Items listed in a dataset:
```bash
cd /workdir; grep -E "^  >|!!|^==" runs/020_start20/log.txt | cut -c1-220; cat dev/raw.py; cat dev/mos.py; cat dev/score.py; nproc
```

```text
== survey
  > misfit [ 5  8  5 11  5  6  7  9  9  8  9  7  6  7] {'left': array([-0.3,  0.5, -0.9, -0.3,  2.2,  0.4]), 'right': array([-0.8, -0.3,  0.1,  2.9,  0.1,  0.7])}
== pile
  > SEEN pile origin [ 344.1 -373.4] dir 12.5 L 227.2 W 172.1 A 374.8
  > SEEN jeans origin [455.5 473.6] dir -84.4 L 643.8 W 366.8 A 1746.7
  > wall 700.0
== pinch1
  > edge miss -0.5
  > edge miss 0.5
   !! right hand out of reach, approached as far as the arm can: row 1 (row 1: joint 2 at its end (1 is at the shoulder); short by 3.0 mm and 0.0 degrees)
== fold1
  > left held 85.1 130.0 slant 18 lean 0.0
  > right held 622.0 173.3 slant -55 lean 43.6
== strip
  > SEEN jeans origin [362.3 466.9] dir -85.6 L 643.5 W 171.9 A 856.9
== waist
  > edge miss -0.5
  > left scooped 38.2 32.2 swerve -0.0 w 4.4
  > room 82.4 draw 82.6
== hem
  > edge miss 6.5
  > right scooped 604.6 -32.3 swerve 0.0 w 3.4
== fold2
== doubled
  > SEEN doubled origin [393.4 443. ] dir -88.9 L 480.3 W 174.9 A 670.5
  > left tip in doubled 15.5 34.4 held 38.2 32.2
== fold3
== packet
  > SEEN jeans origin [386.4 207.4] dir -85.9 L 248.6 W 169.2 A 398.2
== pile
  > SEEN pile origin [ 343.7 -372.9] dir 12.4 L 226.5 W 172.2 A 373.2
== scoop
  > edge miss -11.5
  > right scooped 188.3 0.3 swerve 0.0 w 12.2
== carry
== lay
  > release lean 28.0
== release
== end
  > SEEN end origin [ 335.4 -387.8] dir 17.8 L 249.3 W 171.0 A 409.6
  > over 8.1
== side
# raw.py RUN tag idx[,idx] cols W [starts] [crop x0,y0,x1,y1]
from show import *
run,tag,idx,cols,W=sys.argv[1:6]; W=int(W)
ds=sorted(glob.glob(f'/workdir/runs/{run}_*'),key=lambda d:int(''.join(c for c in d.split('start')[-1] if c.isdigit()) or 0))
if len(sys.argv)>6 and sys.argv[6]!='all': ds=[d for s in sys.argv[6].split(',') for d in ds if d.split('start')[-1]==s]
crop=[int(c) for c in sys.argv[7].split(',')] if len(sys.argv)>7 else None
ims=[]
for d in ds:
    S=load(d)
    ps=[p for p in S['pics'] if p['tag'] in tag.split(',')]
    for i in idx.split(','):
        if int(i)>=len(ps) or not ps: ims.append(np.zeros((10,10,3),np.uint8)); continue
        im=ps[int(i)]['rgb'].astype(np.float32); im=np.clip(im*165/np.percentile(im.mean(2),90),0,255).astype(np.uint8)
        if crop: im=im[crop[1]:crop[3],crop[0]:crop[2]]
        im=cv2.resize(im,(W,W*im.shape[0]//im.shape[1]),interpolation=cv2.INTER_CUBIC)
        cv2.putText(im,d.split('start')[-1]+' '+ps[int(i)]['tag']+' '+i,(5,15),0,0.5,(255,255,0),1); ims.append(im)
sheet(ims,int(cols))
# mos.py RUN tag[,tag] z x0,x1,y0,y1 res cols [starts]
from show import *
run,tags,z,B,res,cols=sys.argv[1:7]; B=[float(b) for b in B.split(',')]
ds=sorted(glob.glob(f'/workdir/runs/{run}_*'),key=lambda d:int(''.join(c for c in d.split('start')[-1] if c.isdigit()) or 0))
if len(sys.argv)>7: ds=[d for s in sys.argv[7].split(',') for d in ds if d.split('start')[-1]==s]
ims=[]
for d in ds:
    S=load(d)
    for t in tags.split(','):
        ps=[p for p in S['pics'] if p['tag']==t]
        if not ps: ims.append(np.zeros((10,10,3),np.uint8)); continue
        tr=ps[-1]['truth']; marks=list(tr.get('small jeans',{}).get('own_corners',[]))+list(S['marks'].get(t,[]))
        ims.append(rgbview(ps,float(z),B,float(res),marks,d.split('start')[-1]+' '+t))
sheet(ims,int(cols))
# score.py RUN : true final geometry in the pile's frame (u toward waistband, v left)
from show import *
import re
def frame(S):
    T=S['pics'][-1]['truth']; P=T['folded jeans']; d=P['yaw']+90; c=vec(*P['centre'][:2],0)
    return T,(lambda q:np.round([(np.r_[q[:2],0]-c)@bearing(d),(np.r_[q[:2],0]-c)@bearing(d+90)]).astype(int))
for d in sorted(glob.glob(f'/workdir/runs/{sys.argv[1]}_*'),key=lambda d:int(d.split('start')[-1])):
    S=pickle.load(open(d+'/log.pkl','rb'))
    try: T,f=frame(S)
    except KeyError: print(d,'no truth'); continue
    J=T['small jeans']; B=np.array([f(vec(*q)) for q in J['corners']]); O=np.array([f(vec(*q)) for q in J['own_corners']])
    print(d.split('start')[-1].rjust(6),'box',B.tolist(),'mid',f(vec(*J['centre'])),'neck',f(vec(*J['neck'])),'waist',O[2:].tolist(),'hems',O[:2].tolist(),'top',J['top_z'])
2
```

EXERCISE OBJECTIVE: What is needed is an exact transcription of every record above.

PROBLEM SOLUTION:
```bash
cd /workdir; grep -E "^  >|!!|^==" runs/020_start20/log.txt | cut -c1-220; cat dev/raw.py; cat dev/mos.py; cat dev/score.py; nproc
```

```text
== survey
  > misfit [ 5  8  5 11  5  6  7  9  9  8  9  7  6  7] {'left': array([-0.3,  0.5, -0.9, -0.3,  2.2,  0.4]), 'right': array([-0.8, -0.3,  0.1,  2.9,  0.1,  0.7])}
== pile
  > SEEN pile origin [ 344.1 -373.4] dir 12.5 L 227.2 W 172.1 A 374.8
  > SEEN jeans origin [455.5 473.6] dir -84.4 L 643.8 W 366.8 A 1746.7
  > wall 700.0
== pinch1
  > edge miss -0.5
  > edge miss 0.5
   !! right hand out of reach, approached as far as the arm can: row 1 (row 1: joint 2 at its end (1 is at the shoulder); short by 3.0 mm and 0.0 degrees)
== fold1
  > left held 85.1 130.0 slant 18 lean 0.0
  > right held 622.0 173.3 slant -55 lean 43.6
== strip
  > SEEN jeans origin [362.3 466.9] dir -85.6 L 643.5 W 171.9 A 856.9
== waist
  > edge miss -0.5
  > left scooped 38.2 32.2 swerve -0.0 w 4.4
  > room 82.4 draw 82.6
== hem
  > edge miss 6.5
  > right scooped 604.6 -32.3 swerve 0.0 w 3.4
== fold2
== doubled
  > SEEN doubled origin [393.4 443. ] dir -88.9 L 480.3 W 174.9 A 670.5
  > left tip in doubled 15.5 34.4 held 38.2 32.2
== fold3
== packet
  > SEEN jeans origin [386.4 207.4] dir -85.9 L 248.6 W 169.2 A 398.2
== pile
  > SEEN pile origin [ 343.7 -372.9] dir 12.4 L 226.5 W 172.2 A 373.2
== scoop
  > edge miss -11.5
  > right scooped 188.3 0.3 swerve 0.0 w 12.2
== carry
== lay
  > release lean 28.0
== release
== end
  > SEEN end origin [ 335.4 -387.8] dir 17.8 L 249.3 W 171.0 A 409.6
  > over 8.1
== side
# raw.py RUN tag idx[,idx] cols W [starts] [crop x0,y0,x1,y1]
from show import *
run,tag,idx,cols,W=sys.argv[1:6]; W=int(W)
ds=sorted(glob.glob(f'/workdir/runs/{run}_*'),key=lambda d:int(''.join(c for c in d.split('start')[-1] if c.isdigit()) or 0))
if len(sys.argv)>6 and sys.argv[6]!='all': ds=[d for s in sys.argv[6].split(',') for d in ds if d.split('start')[-1]==s]
crop=[int(c) for c in sys.argv[7].split(',')] if len(sys.argv)>7 else None
ims=[]
for d in ds:
    S=load(d)
    ps=[p for p in S['pics'] if p['tag'] in tag.split(',')]
    for i in idx.split(','):
        if int(i)>=len(ps) or not ps: ims.append(np.zeros((10,10,3),np.uint8)); continue
        im=ps[int(i)]['rgb'].astype(np.float32); im=np.clip(im*165/np.percentile(im.mean(2),90),0,255).astype(np.uint8)
        if crop: im=im[crop[1]:crop[3],crop[0]:crop[2]]
        im=cv2.resize(im,(W,W*im.shape[0]//im.shape[1]),interpolation=cv2.INTER_CUBIC)
        cv2.putText(im,d.split('start')[-1]+' '+ps[int(i)]['tag']+' '+i,(5,15),0,0.5,(255,255,0),1); ims.append(im)
sheet(ims,int(cols))
# mos.py RUN tag[,tag] z x0,x1,y0,y1 res cols [starts]
from show import *
run,tags,z,B,res,cols=sys.argv[1:7]; B=[float(b) for b in B.split(',')]
ds=sorted(glob.glob(f'/workdir/runs/{run}_*'),key=lambda d:int(''.join(c for c in d.split('start')[-1] if c.isdigit()) or 0))
if len(sys.argv)>7: ds=[d for s in sys.argv[7].split(',') for d in ds if d.split('start')[-1]==s]
ims=[]
for d in ds:
    S=load(d)
    for t in tags.split(','):
        ps=[p for p in S['pics'] if p['tag']==t]
        if not ps: ims.append(np.zeros((10,10,3),np.uint8)); continue
        tr=ps[-1]['truth']; marks=list(tr.get('small jeans',{}).get('own_corners',[]))+list(S['marks'].get(t,[]))
        ims.append(rgbview(ps,float(z),B,float(res),marks,d.split('start')[-1]+' '+t))
sheet(ims,int(cols))
# score.py RUN : true final geometry in the pile's frame (u toward waistband, v left)
from show import *
import re
def frame(S):
    T=S['pics'][-1]['truth']; P=T['folded jeans']; d=P['yaw']+90; c=vec(*P['centre'][:2],0)
    return T,(lambda q:np.round([(np.r_[q[:2],0]-c)@bearing(d),(np.r_[q[:2],0]-c)@bearing(d+90)]).astype(int))
for d in sorted(glob.glob(f'/workdir/runs/{sys.argv[1]}_*'),key=lambda d:int(d.split('start')[-1])):
    S=pickle.load(open(d+'/log.pkl','rb'))
    try: T,f=frame(S)
    except KeyError: print(d,'no truth'); continue
    J=T['small jeans']; B=np.array([f(vec(*q)) for q in J['corners']]); O=np.array([f(vec(*q)) for q in J['own_corners']])
    print(d.split('start')[-1].rjust(6),'box',B.tolist(),'mid',f(vec(*J['centre'])),'neck',f(vec(*J['neck'])),'waist',O[2:].tolist(),'hems',O[:2].tolist(),'top',J['top_z'])
2
```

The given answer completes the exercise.